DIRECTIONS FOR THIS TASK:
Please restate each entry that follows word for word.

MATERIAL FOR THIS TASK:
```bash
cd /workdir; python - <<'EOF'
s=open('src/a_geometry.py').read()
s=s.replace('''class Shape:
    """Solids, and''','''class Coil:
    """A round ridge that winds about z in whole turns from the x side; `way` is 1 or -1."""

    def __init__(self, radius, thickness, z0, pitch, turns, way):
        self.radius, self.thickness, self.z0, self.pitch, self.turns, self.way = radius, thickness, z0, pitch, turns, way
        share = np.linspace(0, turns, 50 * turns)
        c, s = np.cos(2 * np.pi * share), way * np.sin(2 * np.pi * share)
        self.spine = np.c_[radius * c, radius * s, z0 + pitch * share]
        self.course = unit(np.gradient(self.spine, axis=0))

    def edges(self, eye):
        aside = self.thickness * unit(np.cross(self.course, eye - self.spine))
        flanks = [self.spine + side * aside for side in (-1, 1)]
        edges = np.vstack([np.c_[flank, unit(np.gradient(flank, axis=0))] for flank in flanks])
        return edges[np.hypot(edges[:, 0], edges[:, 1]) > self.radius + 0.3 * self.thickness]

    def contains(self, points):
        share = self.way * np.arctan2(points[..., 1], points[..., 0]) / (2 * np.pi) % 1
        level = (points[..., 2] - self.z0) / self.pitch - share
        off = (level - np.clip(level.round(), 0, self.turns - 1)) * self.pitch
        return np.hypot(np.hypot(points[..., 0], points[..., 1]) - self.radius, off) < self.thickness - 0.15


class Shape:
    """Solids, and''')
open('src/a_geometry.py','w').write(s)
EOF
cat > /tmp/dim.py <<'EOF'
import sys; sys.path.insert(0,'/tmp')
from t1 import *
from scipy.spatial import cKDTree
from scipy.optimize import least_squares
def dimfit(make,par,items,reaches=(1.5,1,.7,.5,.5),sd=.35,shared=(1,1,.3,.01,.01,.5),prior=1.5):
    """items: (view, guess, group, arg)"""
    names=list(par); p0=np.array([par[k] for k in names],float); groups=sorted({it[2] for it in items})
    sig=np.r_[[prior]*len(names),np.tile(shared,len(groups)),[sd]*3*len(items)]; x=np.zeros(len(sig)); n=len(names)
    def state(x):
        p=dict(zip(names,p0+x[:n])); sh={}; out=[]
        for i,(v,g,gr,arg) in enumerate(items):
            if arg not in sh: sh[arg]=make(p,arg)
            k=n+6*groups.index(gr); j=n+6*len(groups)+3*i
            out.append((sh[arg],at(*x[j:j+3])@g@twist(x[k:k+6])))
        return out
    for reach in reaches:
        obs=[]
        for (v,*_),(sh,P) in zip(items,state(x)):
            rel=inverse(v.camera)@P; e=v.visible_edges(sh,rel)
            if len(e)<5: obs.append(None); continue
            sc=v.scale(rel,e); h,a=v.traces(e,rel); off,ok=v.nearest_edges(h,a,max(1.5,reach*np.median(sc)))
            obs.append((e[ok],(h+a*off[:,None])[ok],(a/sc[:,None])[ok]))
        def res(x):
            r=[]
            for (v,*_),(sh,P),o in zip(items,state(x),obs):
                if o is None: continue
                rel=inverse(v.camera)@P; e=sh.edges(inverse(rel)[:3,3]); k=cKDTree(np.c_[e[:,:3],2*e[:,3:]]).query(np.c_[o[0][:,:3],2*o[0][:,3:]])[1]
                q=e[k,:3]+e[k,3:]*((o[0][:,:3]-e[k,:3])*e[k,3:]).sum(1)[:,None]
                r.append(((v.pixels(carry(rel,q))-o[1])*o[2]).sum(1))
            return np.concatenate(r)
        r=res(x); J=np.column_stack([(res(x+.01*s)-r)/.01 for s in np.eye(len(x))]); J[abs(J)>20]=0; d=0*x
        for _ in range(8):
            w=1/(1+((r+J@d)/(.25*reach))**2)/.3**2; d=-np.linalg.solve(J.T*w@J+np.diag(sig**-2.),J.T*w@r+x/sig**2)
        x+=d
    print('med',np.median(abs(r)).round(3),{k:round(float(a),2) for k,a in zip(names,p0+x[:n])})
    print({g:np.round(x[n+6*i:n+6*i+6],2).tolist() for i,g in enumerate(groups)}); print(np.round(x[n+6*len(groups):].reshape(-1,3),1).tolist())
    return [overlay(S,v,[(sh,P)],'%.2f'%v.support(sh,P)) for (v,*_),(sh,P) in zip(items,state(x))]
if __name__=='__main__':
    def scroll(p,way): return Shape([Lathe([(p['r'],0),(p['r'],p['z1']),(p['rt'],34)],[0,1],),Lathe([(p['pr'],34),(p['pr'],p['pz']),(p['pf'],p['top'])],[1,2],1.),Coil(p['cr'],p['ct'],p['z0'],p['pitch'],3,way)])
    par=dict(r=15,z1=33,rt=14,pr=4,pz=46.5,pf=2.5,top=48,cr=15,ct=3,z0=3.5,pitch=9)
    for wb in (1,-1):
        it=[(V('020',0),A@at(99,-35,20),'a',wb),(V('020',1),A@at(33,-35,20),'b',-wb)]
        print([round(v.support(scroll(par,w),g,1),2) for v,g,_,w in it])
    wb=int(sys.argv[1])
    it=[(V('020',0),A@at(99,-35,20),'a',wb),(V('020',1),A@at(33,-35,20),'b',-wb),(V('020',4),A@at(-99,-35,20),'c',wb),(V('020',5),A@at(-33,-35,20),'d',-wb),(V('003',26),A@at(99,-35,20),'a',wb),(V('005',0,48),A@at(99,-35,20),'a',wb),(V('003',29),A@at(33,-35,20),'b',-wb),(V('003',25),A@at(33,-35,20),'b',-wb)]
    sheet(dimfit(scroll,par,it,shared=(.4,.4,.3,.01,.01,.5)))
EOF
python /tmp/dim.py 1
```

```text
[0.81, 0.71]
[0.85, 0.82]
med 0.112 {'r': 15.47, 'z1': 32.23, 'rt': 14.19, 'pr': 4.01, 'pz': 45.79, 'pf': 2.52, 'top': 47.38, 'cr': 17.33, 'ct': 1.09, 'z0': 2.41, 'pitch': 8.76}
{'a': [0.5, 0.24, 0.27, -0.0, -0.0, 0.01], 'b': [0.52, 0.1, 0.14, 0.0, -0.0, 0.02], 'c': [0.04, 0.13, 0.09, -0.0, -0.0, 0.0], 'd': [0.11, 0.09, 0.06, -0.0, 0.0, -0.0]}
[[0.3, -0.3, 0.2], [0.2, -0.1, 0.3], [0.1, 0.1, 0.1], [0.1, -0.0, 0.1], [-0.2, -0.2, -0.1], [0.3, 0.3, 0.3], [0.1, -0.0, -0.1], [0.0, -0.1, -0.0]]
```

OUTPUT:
```bash
cd /workdir; python - <<'EOF'
s=open('src/a_geometry.py').read()
s=s.replace('''class Shape:
    """Solids, and''','''class Coil:
    """A round ridge that winds about z in whole turns from the x side; `way` is 1 or -1."""

    def __init__(self, radius, thickness, z0, pitch, turns, way):
        self.radius, self.thickness, self.z0, self.pitch, self.turns, self.way = radius, thickness, z0, pitch, turns, way
        share = np.linspace(0, turns, 50 * turns)
        c, s = np.cos(2 * np.pi * share), way * np.sin(2 * np.pi * share)
        self.spine = np.c_[radius * c, radius * s, z0 + pitch * share]
        self.course = unit(np.gradient(self.spine, axis=0))

    def edges(self, eye):
        aside = self.thickness * unit(np.cross(self.course, eye - self.spine))
        flanks = [self.spine + side * aside for side in (-1, 1)]
        edges = np.vstack([np.c_[flank, unit(np.gradient(flank, axis=0))] for flank in flanks])
        return edges[np.hypot(edges[:, 0], edges[:, 1]) > self.radius + 0.3 * self.thickness]

    def contains(self, points):
        share = self.way * np.arctan2(points[..., 1], points[..., 0]) / (2 * np.pi) % 1
        level = (points[..., 2] - self.z0) / self.pitch - share
        off = (level - np.clip(level.round(), 0, self.turns - 1)) * self.pitch
        return np.hypot(np.hypot(points[..., 0], points[..., 1]) - self.radius, off) < self.thickness - 0.15


class Shape:
    """Solids, and''')
open('src/a_geometry.py','w').write(s)
EOF
cat > /tmp/dim.py <<'EOF'
import sys; sys.path.insert(0,'/tmp')
from t1 import *
from scipy.spatial import cKDTree
from scipy.optimize import least_squares
def dimfit(make,par,items,reaches=(1.5,1,.7,.5,.5),sd=.35,shared=(1,1,.3,.01,.01,.5),prior=1.5):
    """items: (view, guess, group, arg)"""
    names=list(par); p0=np.array([par[k] for k in names],float); groups=sorted({it[2] for it in items})
    sig=np.r_[[prior]*len(names),np.tile(shared,len(groups)),[sd]*3*len(items)]; x=np.zeros(len(sig)); n=len(names)
    def state(x):
        p=dict(zip(names,p0+x[:n])); sh={}; out=[]
        for i,(v,g,gr,arg) in enumerate(items):
            if arg not in sh: sh[arg]=make(p,arg)
            k=n+6*groups.index(gr); j=n+6*len(groups)+3*i
            out.append((sh[arg],at(*x[j:j+3])@g@twist(x[k:k+6])))
        return out
    for reach in reaches:
        obs=[]
        for (v,*_),(sh,P) in zip(items,state(x)):
            rel=inverse(v.camera)@P; e=v.visible_edges(sh,rel)
            if len(e)<5: obs.append(None); continue
            sc=v.scale(rel,e); h,a=v.traces(e,rel); off,ok=v.nearest_edges(h,a,max(1.5,reach*np.median(sc)))
            obs.append((e[ok],(h+a*off[:,None])[ok],(a/sc[:,None])[ok]))
        def res(x):
            r=[]
            for (v,*_),(sh,P),o in zip(items,state(x),obs):
                if o is None: continue
                rel=inverse(v.camera)@P; e=sh.edges(inverse(rel)[:3,3]); k=cKDTree(np.c_[e[:,:3],2*e[:,3:]]).query(np.c_[o[0][:,:3],2*o[0][:,3:]])[1]
                q=e[k,:3]+e[k,3:]*((o[0][:,:3]-e[k,:3])*e[k,3:]).sum(1)[:,None]
                r.append(((v.pixels(carry(rel,q))-o[1])*o[2]).sum(1))
            return np.concatenate(r)
        r=res(x); J=np.column_stack([(res(x+.01*s)-r)/.01 for s in np.eye(len(x))]); J[abs(J)>20]=0; d=0*x
        for _ in range(8):
            w=1/(1+((r+J@d)/(.25*reach))**2)/.3**2; d=-np.linalg.solve(J.T*w@J+np.diag(sig**-2.),J.T*w@r+x/sig**2)
        x+=d
    print('med',np.median(abs(r)).round(3),{k:round(float(a),2) for k,a in zip(names,p0+x[:n])})
    print({g:np.round(x[n+6*i:n+6*i+6],2).tolist() for i,g in enumerate(groups)}); print(np.round(x[n+6*len(groups):].reshape(-1,3),1).tolist())
    return [overlay(S,v,[(sh,P)],'%.2f'%v.support(sh,P)) for (v,*_),(sh,P) in zip(items,state(x))]
if __name__=='__main__':
    def scroll(p,way): return Shape([Lathe([(p['r'],0),(p['r'],p['z1']),(p['rt'],34)],[0,1],),Lathe([(p['pr'],34),(p['pr'],p['pz']),(p['pf'],p['top'])],[1,2],1.),Coil(p['cr'],p['ct'],p['z0'],p['pitch'],3,way)])
    par=dict(r=15,z1=33,rt=14,pr=4,pz=46.5,pf=2.5,top=48,cr=15,ct=3,z0=3.5,pitch=9)
    for wb in (1,-1):
        it=[(V('020',0),A@at(99,-35,20),'a',wb),(V('020',1),A@at(33,-35,20),'b',-wb)]
        print([round(v.support(scroll(par,w),g,1),2) for v,g,_,w in it])
    wb=int(sys.argv[1])
    it=[(V('020',0),A@at(99,-35,20),'a',wb),(V('020',1),A@at(33,-35,20),'b',-wb),(V('020',4),A@at(-99,-35,20),'c',wb),(V('020',5),A@at(-33,-35,20),'d',-wb),(V('003',26),A@at(99,-35,20),'a',wb),(V('005',0,48),A@at(99,-35,20),'a',wb),(V('003',29),A@at(33,-35,20),'b',-wb),(V('003',25),A@at(33,-35,20),'b',-wb)]
    sheet(dimfit(scroll,par,it,shared=(.4,.4,.3,.01,.01,.5)))
EOF
python /tmp/dim.py 1
```

```text
[0.81, 0.71]
[0.85, 0.82]
med 0.112 {'r': 15.47, 'z1': 32.23, 'rt': 14.19, 'pr': 4.01, 'pz': 45.79, 'pf': 2.52, 'top': 47.38, 'cr': 17.33, 'ct': 1.09, 'z0': 2.41, 'pitch': 8.76}
{'a': [0.5, 0.24, 0.27, -0.0, -0.0, 0.01], 'b': [0.52, 0.1, 0.14, 0.0, -0.0, 0.02], 'c': [0.04, 0.13, 0.09, -0.0, -0.0, 0.0], 'd': [0.11, 0.09, 0.06, -0.0, 0.0, -0.0]}
[[0.3, -0.3, 0.2], [0.2, -0.1, 0.3], [0.1, 0.1, 0.1], [0.1, -0.0, 0.1], [-0.2, -0.2, -0.1], [0.3, 0.3, 0.3], [0.1, -0.0, -0.1], [0.0, -0.1, -0.0]]
```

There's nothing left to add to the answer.